Daily Press Summary
Germany resists calls to boost eurozone bailout funds; Only six coalition German MPs have said they will definitely vote against second Greek bailout
Germany looks set to resist an increase in the size of the eurozone bailout funds, despite increasing pressure from the IMF. The Netherlands and Finland declared their support for merging the EFSF and the ESM, the eurozone’s temporary and permanent bailout funds. A spokesman for Chancellor Angela Merkel said that such an increase “is not necessary” in the eyes of the German government. It was hoped an agreement could be struck at the 1 March summit although reports suggest that Germany may now seek to delay the decision.
The Greek parliament will vote today on legislation which aims to implement the list of ‘prior actions’ which Greece must complete in order to gain full approval for the second bailout, including the law to retroactively introduce collective action clauses into Greek bonds. Fitch yesterday cut Greece’s credit rating to ‘C’ – the last notch above default – and warned that a “default is highly likely in the near term.” The Greek government yesterday signed an international agreement on cooperation in tax issues through the OECD, in an attempt to tackle tax evasion.
The Bundestag’s Budgetary Committee is to consider the details of the Greek bailout agreement tomorrow ahead of a full vote scheduled on Monday. Der Spiegel reports that while concerns over the viability of the package are widespread among the governing coalition, only six MPs have so far confirmed they would definitely vote against it. Die Welt reports that banks and insurance companies are concerned that they could face legal action from small shareholders if they agree too big a write-down on their holdings of Greek debt.
Bankingnews.gr reports that Greek banks’ borrowing from the ECB could be transferred to the Greek central bank emergency liquidity assistance (ELA) programme – a tool which central banks can use to provide loans to banks when they do not meet the requirements to borrow from the ECB – since they may not be able to access the ECB while Greece is classified as in ‘default’ by the rating agencies.
The European Commission has today published its revised growth forecasts for 2012. Eurozone GDP is expected to contract by 0.3%, contrary to last autumn’s prediction of a 0.5% growth.

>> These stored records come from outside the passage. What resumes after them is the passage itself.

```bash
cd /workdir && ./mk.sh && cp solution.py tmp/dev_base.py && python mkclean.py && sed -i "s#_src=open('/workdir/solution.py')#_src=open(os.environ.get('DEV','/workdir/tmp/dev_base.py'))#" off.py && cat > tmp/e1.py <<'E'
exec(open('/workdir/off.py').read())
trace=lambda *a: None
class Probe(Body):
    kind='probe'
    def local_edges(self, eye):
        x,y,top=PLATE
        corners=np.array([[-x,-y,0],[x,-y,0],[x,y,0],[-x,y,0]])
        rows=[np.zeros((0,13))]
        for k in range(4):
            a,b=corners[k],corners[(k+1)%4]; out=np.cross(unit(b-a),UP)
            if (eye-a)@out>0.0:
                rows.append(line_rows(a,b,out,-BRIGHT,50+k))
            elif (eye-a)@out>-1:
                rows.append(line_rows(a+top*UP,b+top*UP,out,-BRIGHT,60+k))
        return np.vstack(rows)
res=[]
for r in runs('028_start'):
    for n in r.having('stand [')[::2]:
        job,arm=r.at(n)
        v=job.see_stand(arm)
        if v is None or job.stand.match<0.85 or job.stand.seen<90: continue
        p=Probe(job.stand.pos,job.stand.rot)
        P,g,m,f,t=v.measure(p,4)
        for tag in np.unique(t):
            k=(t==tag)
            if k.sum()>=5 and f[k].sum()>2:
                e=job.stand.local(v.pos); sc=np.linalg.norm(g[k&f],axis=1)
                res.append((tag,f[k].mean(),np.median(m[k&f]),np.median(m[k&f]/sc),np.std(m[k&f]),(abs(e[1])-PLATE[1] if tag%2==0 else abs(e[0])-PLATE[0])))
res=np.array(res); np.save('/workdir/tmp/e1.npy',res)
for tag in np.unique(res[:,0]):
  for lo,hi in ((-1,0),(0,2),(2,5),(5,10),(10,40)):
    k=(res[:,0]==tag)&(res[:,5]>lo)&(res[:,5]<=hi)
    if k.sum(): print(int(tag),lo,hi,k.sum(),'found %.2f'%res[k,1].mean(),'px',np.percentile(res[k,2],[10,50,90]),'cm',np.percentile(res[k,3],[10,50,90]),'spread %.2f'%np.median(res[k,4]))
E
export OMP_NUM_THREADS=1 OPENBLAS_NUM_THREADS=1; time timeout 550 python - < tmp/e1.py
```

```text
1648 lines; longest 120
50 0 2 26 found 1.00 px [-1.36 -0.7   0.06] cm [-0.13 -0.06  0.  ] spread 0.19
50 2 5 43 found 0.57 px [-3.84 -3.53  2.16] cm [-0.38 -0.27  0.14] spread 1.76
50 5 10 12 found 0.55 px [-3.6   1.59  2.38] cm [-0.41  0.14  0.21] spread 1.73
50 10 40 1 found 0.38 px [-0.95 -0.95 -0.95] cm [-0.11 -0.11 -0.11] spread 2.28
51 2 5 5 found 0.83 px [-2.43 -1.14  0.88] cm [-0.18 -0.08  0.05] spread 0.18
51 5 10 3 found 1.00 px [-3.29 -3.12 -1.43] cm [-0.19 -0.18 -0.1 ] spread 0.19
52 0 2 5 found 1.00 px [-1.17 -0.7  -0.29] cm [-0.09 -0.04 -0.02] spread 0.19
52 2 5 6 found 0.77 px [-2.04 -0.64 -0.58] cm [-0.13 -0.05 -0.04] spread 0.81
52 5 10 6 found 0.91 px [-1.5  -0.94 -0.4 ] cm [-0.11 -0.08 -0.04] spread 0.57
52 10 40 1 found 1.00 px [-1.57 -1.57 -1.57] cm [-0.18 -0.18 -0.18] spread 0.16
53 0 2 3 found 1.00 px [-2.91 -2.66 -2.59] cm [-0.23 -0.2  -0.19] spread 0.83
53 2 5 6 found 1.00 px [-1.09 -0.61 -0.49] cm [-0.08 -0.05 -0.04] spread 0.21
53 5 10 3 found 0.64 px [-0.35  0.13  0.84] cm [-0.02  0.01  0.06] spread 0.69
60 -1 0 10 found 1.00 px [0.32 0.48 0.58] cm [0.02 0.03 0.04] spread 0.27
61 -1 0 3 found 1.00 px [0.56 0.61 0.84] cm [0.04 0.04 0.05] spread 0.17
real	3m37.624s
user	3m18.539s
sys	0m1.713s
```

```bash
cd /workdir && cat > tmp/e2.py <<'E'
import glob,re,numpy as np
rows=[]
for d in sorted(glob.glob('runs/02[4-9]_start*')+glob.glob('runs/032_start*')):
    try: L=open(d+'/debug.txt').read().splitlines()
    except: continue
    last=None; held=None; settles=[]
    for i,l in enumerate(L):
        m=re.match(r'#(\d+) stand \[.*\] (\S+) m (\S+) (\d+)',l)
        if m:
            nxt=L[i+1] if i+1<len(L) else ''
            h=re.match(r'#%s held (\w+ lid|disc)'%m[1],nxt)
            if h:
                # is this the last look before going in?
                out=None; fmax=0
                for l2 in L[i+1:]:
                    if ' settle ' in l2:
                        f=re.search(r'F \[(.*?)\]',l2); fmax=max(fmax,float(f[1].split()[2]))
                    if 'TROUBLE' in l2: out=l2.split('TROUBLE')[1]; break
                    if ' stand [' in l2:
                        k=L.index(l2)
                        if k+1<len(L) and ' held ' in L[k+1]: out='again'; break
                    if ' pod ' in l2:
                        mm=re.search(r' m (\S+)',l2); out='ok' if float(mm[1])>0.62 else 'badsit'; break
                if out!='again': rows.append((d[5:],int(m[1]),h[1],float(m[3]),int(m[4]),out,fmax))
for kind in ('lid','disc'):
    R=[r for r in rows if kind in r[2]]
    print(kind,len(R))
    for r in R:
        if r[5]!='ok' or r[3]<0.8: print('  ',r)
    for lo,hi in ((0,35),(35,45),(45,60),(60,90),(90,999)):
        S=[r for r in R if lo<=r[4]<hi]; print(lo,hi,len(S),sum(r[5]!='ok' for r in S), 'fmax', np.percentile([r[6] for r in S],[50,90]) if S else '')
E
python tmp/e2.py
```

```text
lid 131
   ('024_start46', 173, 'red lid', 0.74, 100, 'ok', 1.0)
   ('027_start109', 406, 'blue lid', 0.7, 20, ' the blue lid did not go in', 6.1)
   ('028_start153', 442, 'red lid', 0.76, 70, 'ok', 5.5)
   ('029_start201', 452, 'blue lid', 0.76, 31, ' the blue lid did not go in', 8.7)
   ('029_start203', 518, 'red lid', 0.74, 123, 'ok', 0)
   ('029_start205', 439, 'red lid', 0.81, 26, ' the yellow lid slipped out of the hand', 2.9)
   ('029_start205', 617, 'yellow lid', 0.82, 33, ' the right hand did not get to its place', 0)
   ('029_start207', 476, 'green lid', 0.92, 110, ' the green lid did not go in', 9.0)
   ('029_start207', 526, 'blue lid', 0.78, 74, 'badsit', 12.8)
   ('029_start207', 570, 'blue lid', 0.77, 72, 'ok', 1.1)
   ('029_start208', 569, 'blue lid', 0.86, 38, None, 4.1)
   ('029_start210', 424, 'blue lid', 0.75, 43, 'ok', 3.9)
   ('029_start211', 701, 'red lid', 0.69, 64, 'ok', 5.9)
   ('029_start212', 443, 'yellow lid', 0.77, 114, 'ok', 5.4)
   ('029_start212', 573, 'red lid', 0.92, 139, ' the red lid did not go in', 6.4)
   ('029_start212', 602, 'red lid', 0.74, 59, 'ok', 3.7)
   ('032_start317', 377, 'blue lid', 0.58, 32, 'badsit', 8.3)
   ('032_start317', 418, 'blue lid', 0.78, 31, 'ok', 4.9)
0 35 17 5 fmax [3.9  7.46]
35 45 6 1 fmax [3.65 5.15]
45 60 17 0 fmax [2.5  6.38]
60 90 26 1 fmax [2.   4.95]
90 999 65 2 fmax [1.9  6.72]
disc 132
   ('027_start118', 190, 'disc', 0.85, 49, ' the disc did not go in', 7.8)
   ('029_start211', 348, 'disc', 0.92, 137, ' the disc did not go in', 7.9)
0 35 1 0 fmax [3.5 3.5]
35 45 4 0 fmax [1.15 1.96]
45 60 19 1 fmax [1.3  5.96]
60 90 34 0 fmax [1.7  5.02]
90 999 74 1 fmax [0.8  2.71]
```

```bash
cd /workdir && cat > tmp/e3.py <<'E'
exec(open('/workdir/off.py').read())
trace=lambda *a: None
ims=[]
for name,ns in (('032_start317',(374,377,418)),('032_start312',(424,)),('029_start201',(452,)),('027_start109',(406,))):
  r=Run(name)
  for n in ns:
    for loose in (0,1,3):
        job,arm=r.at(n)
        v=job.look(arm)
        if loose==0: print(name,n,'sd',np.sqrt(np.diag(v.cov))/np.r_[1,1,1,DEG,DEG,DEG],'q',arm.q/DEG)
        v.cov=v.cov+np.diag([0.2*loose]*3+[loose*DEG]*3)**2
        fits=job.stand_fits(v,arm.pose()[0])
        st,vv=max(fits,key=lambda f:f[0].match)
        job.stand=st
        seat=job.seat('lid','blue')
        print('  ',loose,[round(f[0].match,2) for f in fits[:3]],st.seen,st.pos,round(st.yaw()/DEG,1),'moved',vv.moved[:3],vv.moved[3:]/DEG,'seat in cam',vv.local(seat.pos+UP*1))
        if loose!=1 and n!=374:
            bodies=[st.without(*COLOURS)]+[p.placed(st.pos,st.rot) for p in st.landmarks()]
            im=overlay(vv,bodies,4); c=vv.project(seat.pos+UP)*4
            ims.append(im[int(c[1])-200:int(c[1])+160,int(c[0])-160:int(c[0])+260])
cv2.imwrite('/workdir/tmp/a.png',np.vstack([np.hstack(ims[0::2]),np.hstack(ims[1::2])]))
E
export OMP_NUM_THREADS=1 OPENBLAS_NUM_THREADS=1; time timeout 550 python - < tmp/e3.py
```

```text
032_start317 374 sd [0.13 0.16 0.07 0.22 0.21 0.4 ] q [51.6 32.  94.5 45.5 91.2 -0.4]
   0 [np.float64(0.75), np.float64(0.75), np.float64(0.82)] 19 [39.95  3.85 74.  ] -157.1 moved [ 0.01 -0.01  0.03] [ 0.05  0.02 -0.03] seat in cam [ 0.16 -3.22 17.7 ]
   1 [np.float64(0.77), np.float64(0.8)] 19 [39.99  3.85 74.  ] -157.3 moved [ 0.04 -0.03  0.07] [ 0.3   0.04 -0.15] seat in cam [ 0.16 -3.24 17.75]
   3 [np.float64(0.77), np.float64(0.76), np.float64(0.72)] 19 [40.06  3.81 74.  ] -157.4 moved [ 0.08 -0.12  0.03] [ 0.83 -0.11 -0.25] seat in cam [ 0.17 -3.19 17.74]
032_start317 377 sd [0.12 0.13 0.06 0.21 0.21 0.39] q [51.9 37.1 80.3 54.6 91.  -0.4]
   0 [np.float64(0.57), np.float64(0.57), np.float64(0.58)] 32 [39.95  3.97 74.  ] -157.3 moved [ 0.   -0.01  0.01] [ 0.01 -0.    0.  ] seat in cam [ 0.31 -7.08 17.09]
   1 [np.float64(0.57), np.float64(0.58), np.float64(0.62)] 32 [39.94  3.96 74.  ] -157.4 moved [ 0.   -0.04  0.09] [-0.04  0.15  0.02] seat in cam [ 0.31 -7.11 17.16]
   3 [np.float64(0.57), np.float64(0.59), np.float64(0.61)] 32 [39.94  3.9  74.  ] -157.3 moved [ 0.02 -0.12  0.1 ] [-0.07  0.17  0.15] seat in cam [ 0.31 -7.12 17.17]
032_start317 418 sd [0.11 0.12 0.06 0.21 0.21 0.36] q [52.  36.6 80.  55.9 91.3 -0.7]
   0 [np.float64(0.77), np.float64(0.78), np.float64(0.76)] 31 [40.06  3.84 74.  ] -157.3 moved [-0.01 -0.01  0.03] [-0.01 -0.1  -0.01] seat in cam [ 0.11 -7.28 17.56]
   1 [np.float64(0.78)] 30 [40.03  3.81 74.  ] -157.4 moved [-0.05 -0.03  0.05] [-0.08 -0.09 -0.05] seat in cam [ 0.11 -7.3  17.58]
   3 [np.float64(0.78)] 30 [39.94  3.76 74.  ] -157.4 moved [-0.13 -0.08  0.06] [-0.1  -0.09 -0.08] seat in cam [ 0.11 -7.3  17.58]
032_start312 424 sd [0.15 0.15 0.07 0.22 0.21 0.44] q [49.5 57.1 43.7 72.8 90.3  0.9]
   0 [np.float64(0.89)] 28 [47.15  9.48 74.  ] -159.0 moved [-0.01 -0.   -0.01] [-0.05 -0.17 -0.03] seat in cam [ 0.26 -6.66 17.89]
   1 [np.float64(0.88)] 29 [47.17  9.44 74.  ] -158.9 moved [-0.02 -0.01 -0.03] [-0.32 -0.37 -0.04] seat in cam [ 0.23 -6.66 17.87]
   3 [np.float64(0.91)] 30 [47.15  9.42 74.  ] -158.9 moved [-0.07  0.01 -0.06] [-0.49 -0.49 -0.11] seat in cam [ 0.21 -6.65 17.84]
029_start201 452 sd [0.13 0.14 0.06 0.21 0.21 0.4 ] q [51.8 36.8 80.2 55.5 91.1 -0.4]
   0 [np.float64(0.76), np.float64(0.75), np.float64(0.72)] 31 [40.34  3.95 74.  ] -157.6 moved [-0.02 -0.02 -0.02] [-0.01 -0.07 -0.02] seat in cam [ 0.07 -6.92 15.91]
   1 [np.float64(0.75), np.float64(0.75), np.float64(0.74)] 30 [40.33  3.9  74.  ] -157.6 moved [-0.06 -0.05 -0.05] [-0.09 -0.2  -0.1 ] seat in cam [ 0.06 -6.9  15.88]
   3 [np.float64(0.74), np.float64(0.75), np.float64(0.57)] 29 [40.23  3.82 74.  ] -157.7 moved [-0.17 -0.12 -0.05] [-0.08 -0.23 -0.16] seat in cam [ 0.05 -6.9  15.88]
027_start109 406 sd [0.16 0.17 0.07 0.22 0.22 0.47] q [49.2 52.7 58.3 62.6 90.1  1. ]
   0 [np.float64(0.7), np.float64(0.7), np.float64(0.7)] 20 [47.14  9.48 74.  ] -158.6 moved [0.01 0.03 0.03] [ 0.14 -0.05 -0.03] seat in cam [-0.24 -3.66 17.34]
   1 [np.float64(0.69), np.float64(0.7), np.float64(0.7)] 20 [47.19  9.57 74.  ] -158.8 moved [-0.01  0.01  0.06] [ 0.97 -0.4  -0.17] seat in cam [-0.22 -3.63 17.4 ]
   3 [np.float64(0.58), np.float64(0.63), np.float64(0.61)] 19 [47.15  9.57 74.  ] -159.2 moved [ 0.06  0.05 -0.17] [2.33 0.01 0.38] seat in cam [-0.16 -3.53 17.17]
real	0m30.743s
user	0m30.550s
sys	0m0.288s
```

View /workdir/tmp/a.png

Italy’s GDP is expected to contract by 1.3%, and Spain’s by 1%. Germany and France’s economies will also grow less than expected. El País reports that, according to EU sources, in light of the worsened growth prospects, the Commission will make deficit reduction targets “slightly more flexible” for countries that need it, particularly Spain. Meanwhile, Spanish Prime Minister Mariano Rajoy will meet his Italian counterpart Mario Monti in Rome today.
Open Europe’s Raoul Ruparel is quoted by ABC news discussing the Greek package.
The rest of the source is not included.